A database is simply an organized collection of data with a restricted interface for accessing and/or querying said data. This seems to qualify.


Should we call PANDAS a database?


Add "durable" qualifier to my definition, since otherwise you could say that it's just a data structure. Which it is, but with durability properties.


I don't know anything about EventStore, but immutability and databases go surprisingly nicely together.
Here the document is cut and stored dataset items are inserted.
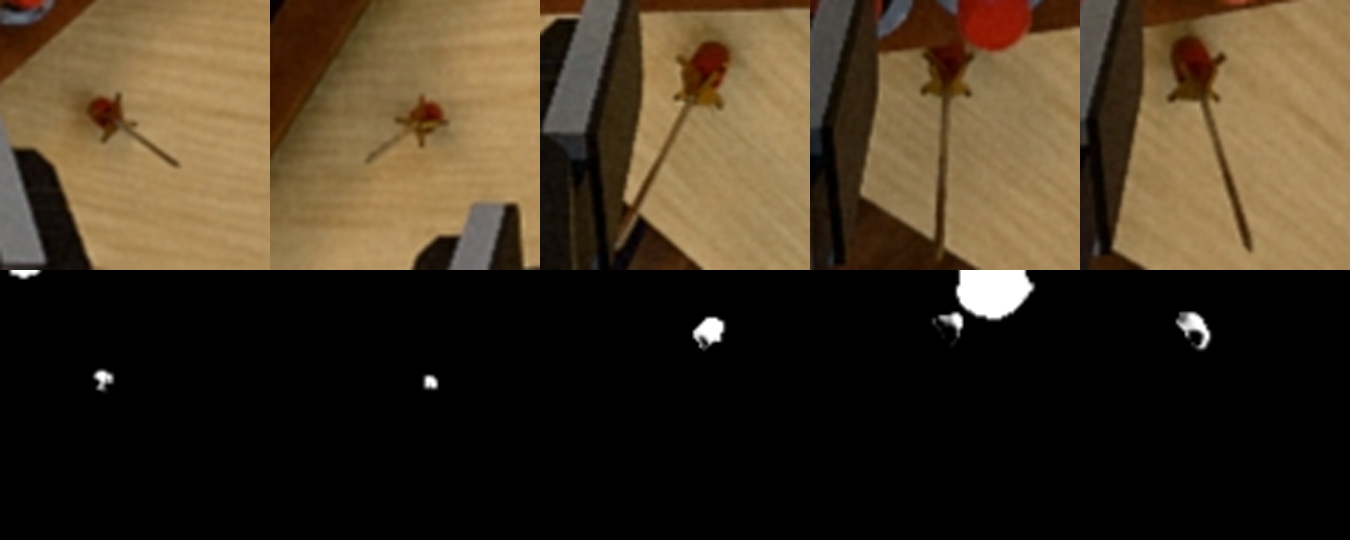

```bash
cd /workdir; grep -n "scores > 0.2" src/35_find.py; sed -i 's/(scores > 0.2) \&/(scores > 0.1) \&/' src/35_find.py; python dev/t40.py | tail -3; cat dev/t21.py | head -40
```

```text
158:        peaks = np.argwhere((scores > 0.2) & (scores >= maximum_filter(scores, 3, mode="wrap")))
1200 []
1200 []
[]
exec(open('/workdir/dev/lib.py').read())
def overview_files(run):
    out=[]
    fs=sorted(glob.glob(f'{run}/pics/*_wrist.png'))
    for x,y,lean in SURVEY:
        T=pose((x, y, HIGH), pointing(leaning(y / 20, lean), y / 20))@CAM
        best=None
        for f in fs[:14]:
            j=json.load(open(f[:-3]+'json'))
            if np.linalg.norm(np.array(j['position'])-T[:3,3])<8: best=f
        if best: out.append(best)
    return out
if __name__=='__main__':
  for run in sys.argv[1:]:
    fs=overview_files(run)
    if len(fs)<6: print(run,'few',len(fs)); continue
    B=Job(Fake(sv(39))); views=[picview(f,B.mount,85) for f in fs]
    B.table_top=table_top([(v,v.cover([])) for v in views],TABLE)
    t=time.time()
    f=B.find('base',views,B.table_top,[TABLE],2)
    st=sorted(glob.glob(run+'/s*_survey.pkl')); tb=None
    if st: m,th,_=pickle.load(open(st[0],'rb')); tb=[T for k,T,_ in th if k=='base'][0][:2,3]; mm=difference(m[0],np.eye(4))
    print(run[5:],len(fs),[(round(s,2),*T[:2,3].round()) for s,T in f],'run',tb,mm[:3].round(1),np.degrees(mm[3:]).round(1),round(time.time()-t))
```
Mash together versioned data and persistent data structures, and you get to store history efficiently (and can have separate operations for excising history). See eg Datomic.


git is a functional database, well almost. Datomic is what you get when you finish that idea. it does mostly all the same sorts of things postgres does, but like git, the strength is it has idealized caching at all layers and scales horizontally / serverless. it is also just better (do you know anyone who thinks git sucks and wants to go back to SVN or CVS?)


Good article on how EventStore can be used in production: https://medium.com/@eulerfx/scaling-event-sourcing-at-jet-9c...


What does functional mean here?


What's it good at? What is this the right tool for?


Persisting a log of events. Used with CQRS and event-sourcing to decouple the Read model(s) from the Command layer for benefits like: multiple read models (projections), time-travel and audit-ability (rebuild the read model to certain point in time), and decoupled contexts.

Event-sourcing can be a really useful tool in many domains, but especially where having a state-of-the-art audit log is helpful.


In the parlance of Domain-Driven Design, every aggregate (think object instance as a loose equivalence) is its own stream of events. Loading aggregates involves replaying events until you are caught up.

The key design requirement here is to deeply understand the reads your application will need to perform.

The downsides are you have to push the data somewhere else to digest and report on it. Relations are tough to model, too, as events that happen to more than one aggregate essentially have to repeat the data in each stream in the form appropriate to that domain entity. (You can often model this as one event causing another. Projections work less well for this circumstance.)

This can make it hard to draw data from the underlying store. Instead you must "hydrate" it into objects in memory to ask questions of it, though projections can help. EventStore is definitely not the right choice if you need ad hoc query capability. (I used EventStore in production for 2 years with F#.)

I'd classify this as an exotic data store. Use it if you have a really strong need for event-sourcing. Me... I'd likely choose Datomic instead.


It's kind of weird that it's linked to the repo, and not the documentation. https://eventstore.org/docs/event-sourcing-basics/index.html


It's not a new concept.


Was some claim to a new concept made somewhere? I haven't seen this.

A new realization of an existing concept can be notable.


To be fair I have been talking about event sourcing for over a decade. The concepts have been around far longer than that. In fact most databases "event source" their own internal structures.

There is however benefit to modelling a system in that way and not just an internal transaction log. I have done many talks on the subject and you should be able to pull one up on youtube etc fairly quickly (its a bit much to go through in a comment).


Few things are new concepts. Not being a new concept doesn't mean this is interesting or useful.